Dual geometry-inspired structural modeling for neuroendocrine tumor segmentation in endoscopic ultrasound.
Authors
Affiliations (4)
Affiliations (4)
- School of Biomedical Engineering, Shanghai Jiao Tong University, Shanghai, 200240, China.
- School of Computer Science and Technology, Nanjing University of Aeronautics and Astronautics, Nanjing, 211106, China.
- Department of Gastroenterology, Peking Union Medical College & Chinese Academy of Medical Sciences, Beijing, 100730, China. [email protected].
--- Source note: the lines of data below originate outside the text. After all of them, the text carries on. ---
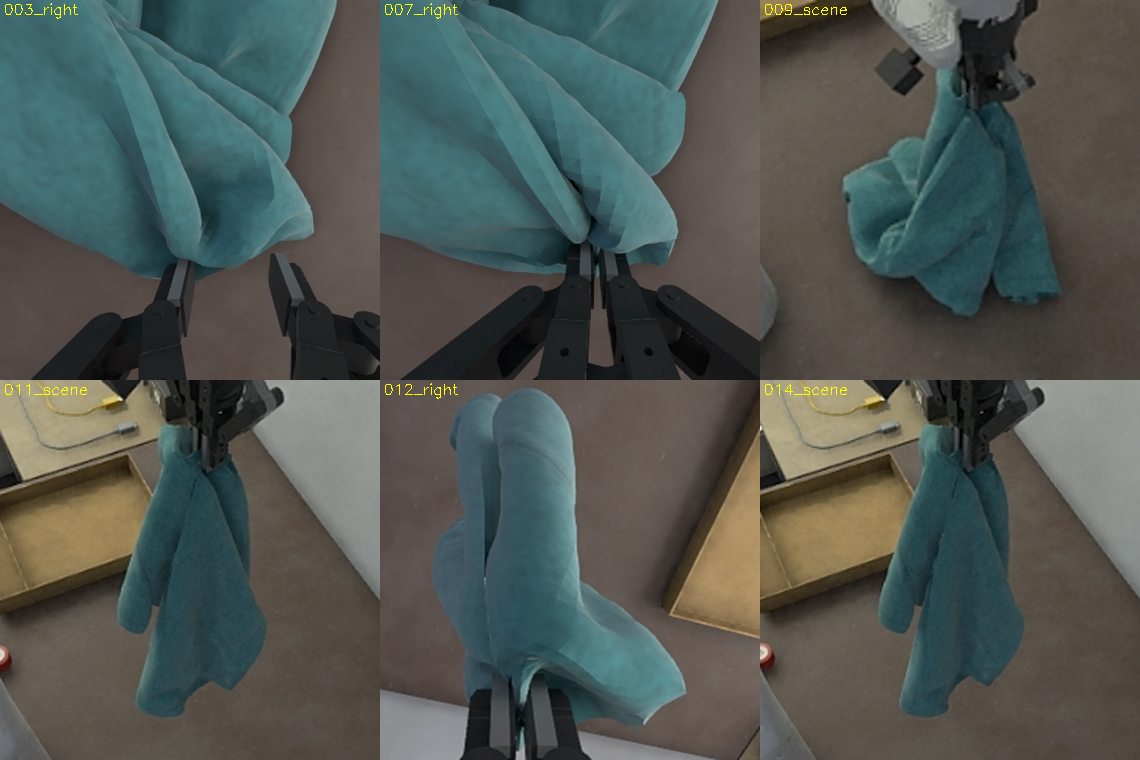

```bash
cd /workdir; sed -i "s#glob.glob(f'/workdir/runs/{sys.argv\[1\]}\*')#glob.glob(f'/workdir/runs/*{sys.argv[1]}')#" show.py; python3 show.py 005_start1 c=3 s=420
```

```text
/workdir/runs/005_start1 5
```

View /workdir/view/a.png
- School of Biomedical Engineering, Shanghai Jiao Tong University, Shanghai, 200240, China. [email protected].
Abstract
The increasing incidence of lower gastrointestinal neuroendocrine tumors (NETs) necessitates improved methods for early and accurate detection. Automatic segmentation of NETs in endoscopic ultrasound (EUS) images is particularly challenging due to low image contrast and indistinct tumor boundaries. This study proposes and validates GismEUS, a geometry-aware deep learning model for automated NET segmentation in EUS images. We propose GismEUS, a deep learning architecture that integrates dual features. The model employs Endoscopic Planar Geometric Feature Projection to capture fine-grained local features and Endoscopic Stereoscopic Structural Feature Modeling to extract comprehensive global features. These feature sets are fused by the Dual Structure-Guided Feature Enhancement module, which applies both semantic-aware and distance-aware attention and subsequently combines their outputs via a local-global gated fusion. The model was trained and evaluated on a private annotated dataset for EUS images of NETs and the public GIST514-DB dataset. GismEUS demonstrated superior segmentation performance across multiple evaluation metrics, achieving a Dice score of 0.6735, and significantly outperformed established benchmarks on the EUS datasets. These comprehensive results validate the effectiveness of the proposed feature integration strategy in addressing the unique challenges of EUS imaging. This study demonstrates that the novel combination of planar and stereoscopic features significantly improves segmentation accuracy and introduces a high-quality annotated dataset for NETs segmentation in EUS images. GismEUS model offers a reliable and accurate automated tool for early NETs diagnosis, supporting more consistent clinical decision-making and potentially improving patient outcomes.